Warum gibt es kaum bekannte italienische Orgelmusik der Romantik?
An alle Freunde der Orgelmusik: Wenn man viel in Orgelkonzerte geht, stößt man beim Zeitalter der Romantik ja auf sehr viele eindrucksvolle Werke französischer (z.B.Guilmant, Widor, Vierne), englischer (z.B. Stanford, Elgar, Vaughan-Wiliams) oder deutscher Komponisten (z.B. Mendelssohn-Bartholdy, Brahms, Reger).
Woran könnte es wohl liegen, dass man seltenst in Orgelkonzerten Werke der italienischen Romantik zu Gehör bekommt, wo doch zum einen die italienische Romantik wahrlich Schwergewichte hervorgebracht hat (z.B. Rossini, Verdi, Donizetti) und zum anderen diese auch viel Kirchenmusik geschrieben haben?
Warum spielte die Orgel in der italienischen Musik dieser Zeit so eine geringe Rolle und ist auch heute kaum bekannt?
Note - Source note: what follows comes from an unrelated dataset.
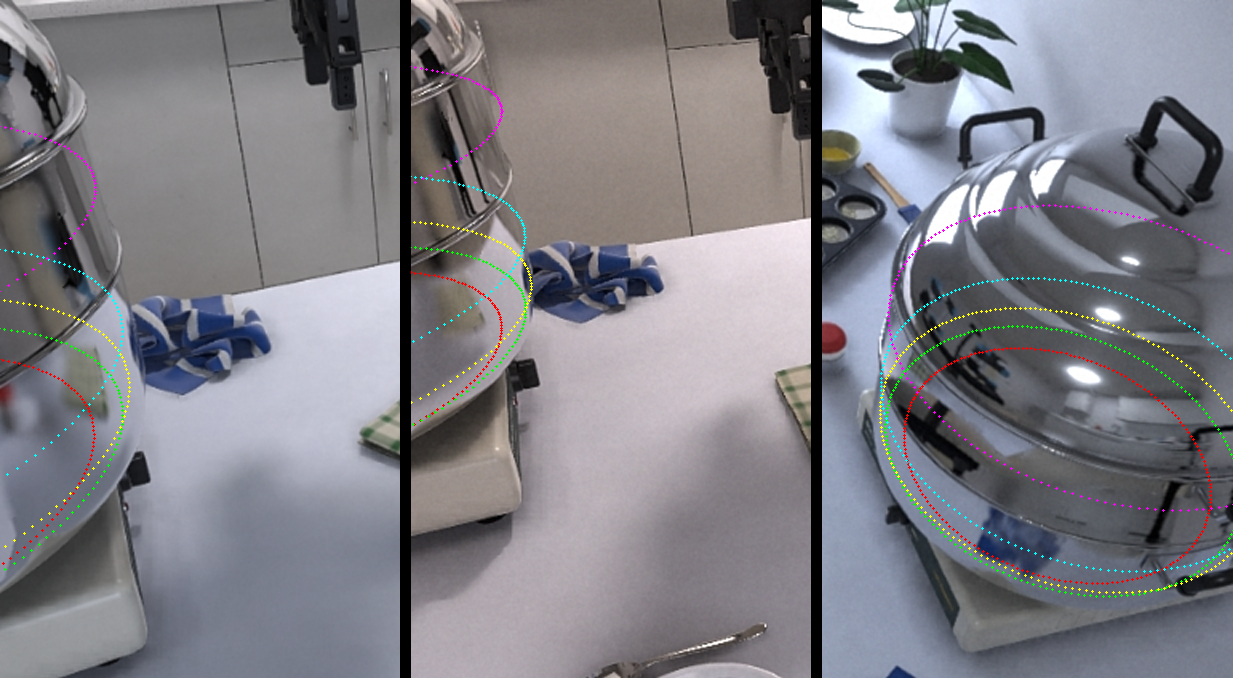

Ich glaube, man muss wirklich ein sehr großer Liebhaber und selbst unter Verdi-Kennern ein Sonderling sein, um schon mal eins seiner Orgelwerke gehört zu haben.
Verdi hat zwar seine musikalische Laufbahn bereits in seiner Schulzeit als Organist begonnen, aber dann hat er sich von der Kirche weitgehend abgewandt und außer einigen Kantaten und einem Requiem keine geistlichen Werke mehr geschrieben. Das hängt auch mit seiner politischen Einstellung zusammen. Als Nationalist war Verdi antikirchlich eingestellt, zumal der Kirchenstaat damals noch der Einigung Italiens im Wege stand. Dies trifft auch auf die meisten anderen Komponisten der Romantik in Italien zu.
Danke! Na immerhin war Verdi beim Verfassen des Requiems nicht mehr der jüngste und beim Verfassen des Stabat Mater war er über 80, es gilt sogar als sein letztes Werk.
Weißt du zu der Frage auch hinsichtlich der italienischen Romantik über Verdi hinaus etwas? Wo ich drüber nachdenke, sind mir in den großartigen italienischen Kirchen, die ich so im Laufe der Zeit besucht habe, nie so richtig beeindruckende Orgeln aufgefallen wie in Frankreich, ob nun in St. Sulpice oder Notre Dame in Paris, oder in der Kathedrale von Chartres oder wo immer man sonst hinkommt. Ich könnte noch nicht mal sagen, ob in einer so riesigen und großartigen Kirche wie Santa Croce in Florenz zum Beispiel überhaupt eine Orgel steht. In Erinnerung ist mir keine geblieben.
Mich wundert, dass ein schon so lange so extrem laizistisches Land wie Frankreich (und das war es ja zur Zeit der musikalischen Romantik auch schon) so viel mehr großartige Orgelmusik hervorgebracht hat als das durch und durch katholische Italien.
Wenn man sich die italienische Orgellandschaft anschaut, dann fällt sofort auf, dass es in dem früher zu Österreich gehörenden deutsch- und ladinischsprachigen Gebiete Südtirol sowie im furlanisch- und slowenischsprachigen Teil von Friaul-Julisch Venetien eine außerordentliche Dichte von Orgeln gibt, während die italienischsprachigen Gebiete Italiens beinahe orgellos sind.
Ich kann nur Vermutungen anstellen, und zwar dürften die strengen liturgischen Vorschriften der katholischen Kirche in Italien indirekt den Orgelbau beeinflusst haben. Die Kirche wollte die Orgel nur als Begleitinstrument für den Kirchengesang, weshalb der Orgelbau sich in Italien ab der Barockzeit viel weniger entwickelte als z. B. in Deutschland, wo in den evangelischen Kirchen großer Wert auf Orgelmusik gelegt wurde, was sich dann auf den gesamten deutschen Sprachraum, auch auf den katholischen, ausbreitete. Mit nur einem Manual und wenigen Registern blieben die italienischen Orgeln auch in der Romantik, wo sie sich andernorts zu einem wahren Orchesterersatz entwickelten, relativ bescheiden. Damit entfiel auch der Anreiz für die Komponisten, sich der Orgelmusik zu widmen. Ich bin aber kein Fachmann auf diesem Gebiet.
Hast du eine Ahnung, was dafür die Gründe sein könnten? Wieso in einem Land mit einer dermaßen ausgeprägten Musiktradition mindestens seit dem 15.Jahrhundert dieses Instrument auf so wenig Interesse stieß?